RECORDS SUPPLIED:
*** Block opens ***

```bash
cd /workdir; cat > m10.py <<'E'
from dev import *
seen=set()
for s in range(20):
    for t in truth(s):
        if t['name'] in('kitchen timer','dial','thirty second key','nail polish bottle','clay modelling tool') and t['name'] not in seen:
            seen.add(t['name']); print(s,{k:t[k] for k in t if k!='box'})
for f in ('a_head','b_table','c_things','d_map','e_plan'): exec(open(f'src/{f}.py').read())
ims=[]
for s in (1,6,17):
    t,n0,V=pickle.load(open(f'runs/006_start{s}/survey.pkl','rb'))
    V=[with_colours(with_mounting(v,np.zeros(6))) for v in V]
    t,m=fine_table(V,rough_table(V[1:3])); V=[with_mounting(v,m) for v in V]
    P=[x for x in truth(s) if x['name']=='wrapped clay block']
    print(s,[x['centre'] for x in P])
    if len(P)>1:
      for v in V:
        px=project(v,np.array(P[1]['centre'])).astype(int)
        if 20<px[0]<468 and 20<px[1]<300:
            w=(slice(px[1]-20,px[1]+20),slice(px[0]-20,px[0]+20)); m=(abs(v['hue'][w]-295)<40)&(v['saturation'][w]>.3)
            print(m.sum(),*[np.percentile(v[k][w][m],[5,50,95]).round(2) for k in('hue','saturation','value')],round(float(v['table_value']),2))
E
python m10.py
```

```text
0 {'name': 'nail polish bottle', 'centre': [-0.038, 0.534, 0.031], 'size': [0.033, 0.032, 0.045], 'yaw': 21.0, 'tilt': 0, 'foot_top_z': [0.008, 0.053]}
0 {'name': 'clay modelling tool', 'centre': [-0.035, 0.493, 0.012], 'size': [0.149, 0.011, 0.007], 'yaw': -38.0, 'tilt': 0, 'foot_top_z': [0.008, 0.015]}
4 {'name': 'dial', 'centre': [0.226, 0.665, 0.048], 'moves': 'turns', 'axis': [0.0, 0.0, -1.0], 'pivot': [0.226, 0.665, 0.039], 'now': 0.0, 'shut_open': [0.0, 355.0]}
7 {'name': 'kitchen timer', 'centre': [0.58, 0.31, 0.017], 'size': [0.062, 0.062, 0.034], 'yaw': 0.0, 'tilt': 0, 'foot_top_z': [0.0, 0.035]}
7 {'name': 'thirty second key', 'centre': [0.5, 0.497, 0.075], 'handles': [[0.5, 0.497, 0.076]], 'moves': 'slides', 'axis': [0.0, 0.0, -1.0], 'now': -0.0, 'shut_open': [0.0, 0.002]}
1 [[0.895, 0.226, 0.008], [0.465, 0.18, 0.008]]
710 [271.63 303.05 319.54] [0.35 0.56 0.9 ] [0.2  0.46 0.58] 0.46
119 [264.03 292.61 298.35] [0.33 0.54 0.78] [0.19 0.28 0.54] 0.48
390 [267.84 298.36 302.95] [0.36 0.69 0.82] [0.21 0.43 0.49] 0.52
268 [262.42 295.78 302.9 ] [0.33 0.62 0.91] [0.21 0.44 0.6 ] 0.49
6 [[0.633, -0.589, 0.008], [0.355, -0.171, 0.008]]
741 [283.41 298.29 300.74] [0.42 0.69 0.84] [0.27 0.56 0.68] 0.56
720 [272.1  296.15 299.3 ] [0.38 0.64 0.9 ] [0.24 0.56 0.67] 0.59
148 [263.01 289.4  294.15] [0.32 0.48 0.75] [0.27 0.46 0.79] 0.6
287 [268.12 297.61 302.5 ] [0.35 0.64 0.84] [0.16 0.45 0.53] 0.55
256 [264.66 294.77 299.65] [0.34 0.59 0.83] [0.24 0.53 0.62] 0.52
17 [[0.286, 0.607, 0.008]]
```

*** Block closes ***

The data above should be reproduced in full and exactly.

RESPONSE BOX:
```bash
cd /workdir; cat > m10.py <<'E'
from dev import *
seen=set()
for s in range(20):
    for t in truth(s):
        if t['name'] in('kitchen timer','dial','thirty second key','nail polish bottle','clay modelling tool') and t['name'] not in seen:
            seen.add(t['name']); print(s,{k:t[k] for k in t if k!='box'})
for f in ('a_head','b_table','c_things','d_map','e_plan'): exec(open(f'src/{f}.py').read())
ims=[]
for s in (1,6,17):
    t,n0,V=pickle.load(open(f'runs/006_start{s}/survey.pkl','rb'))
    V=[with_colours(with_mounting(v,np.zeros(6))) for v in V]
    t,m=fine_table(V,rough_table(V[1:3])); V=[with_mounting(v,m) for v in V]
    P=[x for x in truth(s) if x['name']=='wrapped clay block']
    print(s,[x['centre'] for x in P])
    if len(P)>1:
      for v in V:
        px=project(v,np.array(P[1]['centre'])).astype(int)
        if 20<px[0]<468 and 20<px[1]<300:
            w=(slice(px[1]-20,px[1]+20),slice(px[0]-20,px[0]+20)); m=(abs(v['hue'][w]-295)<40)&(v['saturation'][w]>.3)
            print(m.sum(),*[np.percentile(v[k][w][m],[5,50,95]).round(2) for k in('hue','saturation','value')],round(float(v['table_value']),2))
E
python m10.py
```

```text
0 {'name': 'nail polish bottle', 'centre': [-0.038, 0.534, 0.031], 'size': [0.033, 0.032, 0.045], 'yaw': 21.0, 'tilt': 0, 'foot_top_z': [0.008, 0.053]}
0 {'name': 'clay modelling tool', 'centre': [-0.035, 0.493, 0.012], 'size': [0.149, 0.011, 0.007], 'yaw': -38.0, 'tilt': 0, 'foot_top_z': [0.008, 0.015]}
4 {'name': 'dial', 'centre': [0.226, 0.665, 0.048], 'moves': 'turns', 'axis': [0.0, 0.0, -1.0], 'pivot': [0.226, 0.665, 0.039], 'now': 0.0, 'shut_open': [0.0, 355.0]}
7 {'name': 'kitchen timer', 'centre': [0.58, 0.31, 0.017], 'size': [0.062, 0.062, 0.034], 'yaw': 0.0, 'tilt': 0, 'foot_top_z': [0.0, 0.035]}
7 {'name': 'thirty second key', 'centre': [0.5, 0.497, 0.075], 'handles': [[0.5, 0.497, 0.076]], 'moves': 'slides', 'axis': [0.0, 0.0, -1.0], 'now': -0.0, 'shut_open': [0.0, 0.002]}
1 [[0.895, 0.226, 0.008], [0.465, 0.18, 0.008]]
710 [271.63 303.05 319.54] [0.35 0.56 0.9 ] [0.2  0.46 0.58] 0.46
119 [264.03 292.61 298.35] [0.33 0.54 0.78] [0.19 0.28 0.54] 0.48
390 [267.84 298.36 302.95] [0.36 0.69 0.82] [0.21 0.43 0.49] 0.52
268 [262.42 295.78 302.9 ] [0.33 0.62 0.91] [0.21 0.44 0.6 ] 0.49
6 [[0.633, -0.589, 0.008], [0.355, -0.171, 0.008]]
741 [283.41 298.29 300.74] [0.42 0.69 0.84] [0.27 0.56 0.68] 0.56
720 [272.1  296.15 299.3 ] [0.38 0.64 0.9 ] [0.24 0.56 0.67] 0.59
148 [263.01 289.4  294.15] [0.32 0.48 0.75] [0.27 0.46 0.79] 0.6
287 [268.12 297.61 302.5 ] [0.35 0.64 0.84] [0.16 0.45 0.53] 0.55
256 [264.66 294.77 299.65] [0.34 0.59 0.83] [0.24 0.53 0.62] 0.52
17 [[0.286, 0.607, 0.008]]
```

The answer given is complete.